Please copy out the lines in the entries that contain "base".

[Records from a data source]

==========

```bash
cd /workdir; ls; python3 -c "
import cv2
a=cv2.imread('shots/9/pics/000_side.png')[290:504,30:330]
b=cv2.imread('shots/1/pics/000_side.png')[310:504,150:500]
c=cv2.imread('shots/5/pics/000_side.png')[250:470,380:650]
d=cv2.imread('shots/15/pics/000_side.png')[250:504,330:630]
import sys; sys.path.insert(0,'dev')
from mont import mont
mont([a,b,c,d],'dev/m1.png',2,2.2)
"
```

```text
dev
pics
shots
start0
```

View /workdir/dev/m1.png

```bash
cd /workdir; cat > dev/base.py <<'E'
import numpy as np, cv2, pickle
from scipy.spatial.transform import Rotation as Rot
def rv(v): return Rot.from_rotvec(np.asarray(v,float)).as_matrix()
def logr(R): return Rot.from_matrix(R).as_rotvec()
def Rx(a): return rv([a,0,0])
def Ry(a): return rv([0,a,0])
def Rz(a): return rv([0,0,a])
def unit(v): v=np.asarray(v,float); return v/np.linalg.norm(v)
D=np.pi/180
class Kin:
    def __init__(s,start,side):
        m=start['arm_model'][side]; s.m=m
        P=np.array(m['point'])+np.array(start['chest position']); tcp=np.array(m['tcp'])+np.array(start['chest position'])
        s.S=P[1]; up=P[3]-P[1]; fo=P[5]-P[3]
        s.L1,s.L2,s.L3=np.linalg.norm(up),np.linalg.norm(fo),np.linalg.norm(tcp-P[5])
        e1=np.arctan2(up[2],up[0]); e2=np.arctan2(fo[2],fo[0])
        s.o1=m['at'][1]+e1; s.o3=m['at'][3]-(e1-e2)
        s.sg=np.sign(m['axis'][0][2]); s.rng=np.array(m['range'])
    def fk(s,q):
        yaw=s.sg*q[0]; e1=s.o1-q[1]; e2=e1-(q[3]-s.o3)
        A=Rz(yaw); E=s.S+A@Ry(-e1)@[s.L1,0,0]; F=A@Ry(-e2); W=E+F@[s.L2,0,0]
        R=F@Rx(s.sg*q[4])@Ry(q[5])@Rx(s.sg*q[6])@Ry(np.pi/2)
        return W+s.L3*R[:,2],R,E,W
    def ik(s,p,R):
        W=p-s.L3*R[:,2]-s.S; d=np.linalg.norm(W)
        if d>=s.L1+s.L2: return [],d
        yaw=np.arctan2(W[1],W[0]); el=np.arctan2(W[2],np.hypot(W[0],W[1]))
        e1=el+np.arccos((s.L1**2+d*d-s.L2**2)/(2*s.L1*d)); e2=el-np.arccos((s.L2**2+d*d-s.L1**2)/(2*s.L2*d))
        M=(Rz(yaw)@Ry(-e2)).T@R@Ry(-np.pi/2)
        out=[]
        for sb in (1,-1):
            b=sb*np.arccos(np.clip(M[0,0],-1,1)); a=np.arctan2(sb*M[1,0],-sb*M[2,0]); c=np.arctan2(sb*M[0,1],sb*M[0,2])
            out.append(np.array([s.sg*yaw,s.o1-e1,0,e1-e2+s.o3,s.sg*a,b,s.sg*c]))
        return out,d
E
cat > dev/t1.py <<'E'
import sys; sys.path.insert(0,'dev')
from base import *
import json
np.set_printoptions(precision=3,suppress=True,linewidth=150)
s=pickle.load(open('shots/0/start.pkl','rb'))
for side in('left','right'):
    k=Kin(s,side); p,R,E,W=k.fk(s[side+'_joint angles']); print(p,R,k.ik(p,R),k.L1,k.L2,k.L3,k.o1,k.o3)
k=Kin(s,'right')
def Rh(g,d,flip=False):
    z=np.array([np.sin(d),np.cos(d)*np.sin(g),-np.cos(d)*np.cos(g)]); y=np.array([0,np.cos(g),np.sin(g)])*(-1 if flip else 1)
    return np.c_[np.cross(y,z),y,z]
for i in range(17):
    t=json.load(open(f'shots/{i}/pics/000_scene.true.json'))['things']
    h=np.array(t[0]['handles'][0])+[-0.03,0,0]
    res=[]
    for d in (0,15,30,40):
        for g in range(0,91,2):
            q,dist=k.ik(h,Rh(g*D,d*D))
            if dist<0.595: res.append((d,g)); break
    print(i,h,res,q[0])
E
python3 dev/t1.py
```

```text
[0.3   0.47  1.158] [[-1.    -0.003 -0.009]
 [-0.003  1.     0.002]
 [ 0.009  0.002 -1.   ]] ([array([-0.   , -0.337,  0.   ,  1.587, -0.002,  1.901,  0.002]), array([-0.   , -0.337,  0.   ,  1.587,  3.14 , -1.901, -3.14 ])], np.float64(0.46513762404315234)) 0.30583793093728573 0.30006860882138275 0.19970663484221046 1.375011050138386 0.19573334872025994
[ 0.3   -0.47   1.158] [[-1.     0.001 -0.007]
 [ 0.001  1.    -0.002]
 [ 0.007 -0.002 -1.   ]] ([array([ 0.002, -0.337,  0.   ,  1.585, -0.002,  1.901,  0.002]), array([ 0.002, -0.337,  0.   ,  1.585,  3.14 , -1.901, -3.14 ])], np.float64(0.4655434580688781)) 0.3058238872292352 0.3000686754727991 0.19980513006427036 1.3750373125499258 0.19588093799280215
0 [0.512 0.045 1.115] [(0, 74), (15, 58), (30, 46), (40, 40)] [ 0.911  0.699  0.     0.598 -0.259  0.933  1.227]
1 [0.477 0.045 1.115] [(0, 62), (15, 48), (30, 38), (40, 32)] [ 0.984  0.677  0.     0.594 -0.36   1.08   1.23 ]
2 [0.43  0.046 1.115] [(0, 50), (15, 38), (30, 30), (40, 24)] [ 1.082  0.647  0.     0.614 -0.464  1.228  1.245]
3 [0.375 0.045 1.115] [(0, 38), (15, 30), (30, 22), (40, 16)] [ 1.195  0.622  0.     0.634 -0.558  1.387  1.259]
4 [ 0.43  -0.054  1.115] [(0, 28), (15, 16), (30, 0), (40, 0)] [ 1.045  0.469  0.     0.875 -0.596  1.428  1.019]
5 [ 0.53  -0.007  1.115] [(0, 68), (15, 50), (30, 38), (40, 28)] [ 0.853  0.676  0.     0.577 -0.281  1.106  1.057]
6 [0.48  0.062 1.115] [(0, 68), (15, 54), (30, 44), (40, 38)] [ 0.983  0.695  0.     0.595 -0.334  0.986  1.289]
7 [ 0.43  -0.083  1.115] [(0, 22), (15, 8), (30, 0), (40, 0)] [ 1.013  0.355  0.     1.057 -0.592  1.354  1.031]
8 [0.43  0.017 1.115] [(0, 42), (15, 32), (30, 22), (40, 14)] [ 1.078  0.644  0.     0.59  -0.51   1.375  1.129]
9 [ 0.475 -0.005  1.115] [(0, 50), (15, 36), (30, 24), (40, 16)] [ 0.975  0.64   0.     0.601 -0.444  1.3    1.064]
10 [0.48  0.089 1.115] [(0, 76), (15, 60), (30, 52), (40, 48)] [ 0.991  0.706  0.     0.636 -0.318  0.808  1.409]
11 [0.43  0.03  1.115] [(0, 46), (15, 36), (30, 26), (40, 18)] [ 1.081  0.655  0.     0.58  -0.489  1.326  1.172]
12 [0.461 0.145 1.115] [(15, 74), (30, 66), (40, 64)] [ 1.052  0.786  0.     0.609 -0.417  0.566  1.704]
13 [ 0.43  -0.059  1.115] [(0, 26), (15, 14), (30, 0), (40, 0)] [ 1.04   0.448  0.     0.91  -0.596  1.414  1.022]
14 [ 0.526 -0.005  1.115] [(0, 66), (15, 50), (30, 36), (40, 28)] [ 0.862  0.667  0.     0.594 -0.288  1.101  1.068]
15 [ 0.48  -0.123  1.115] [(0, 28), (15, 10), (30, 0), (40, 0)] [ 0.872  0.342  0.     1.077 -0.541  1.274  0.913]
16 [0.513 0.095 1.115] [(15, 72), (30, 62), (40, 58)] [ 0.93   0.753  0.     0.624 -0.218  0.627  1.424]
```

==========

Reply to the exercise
cd /workdir; cat > dev/base.py <<'E'
from base import *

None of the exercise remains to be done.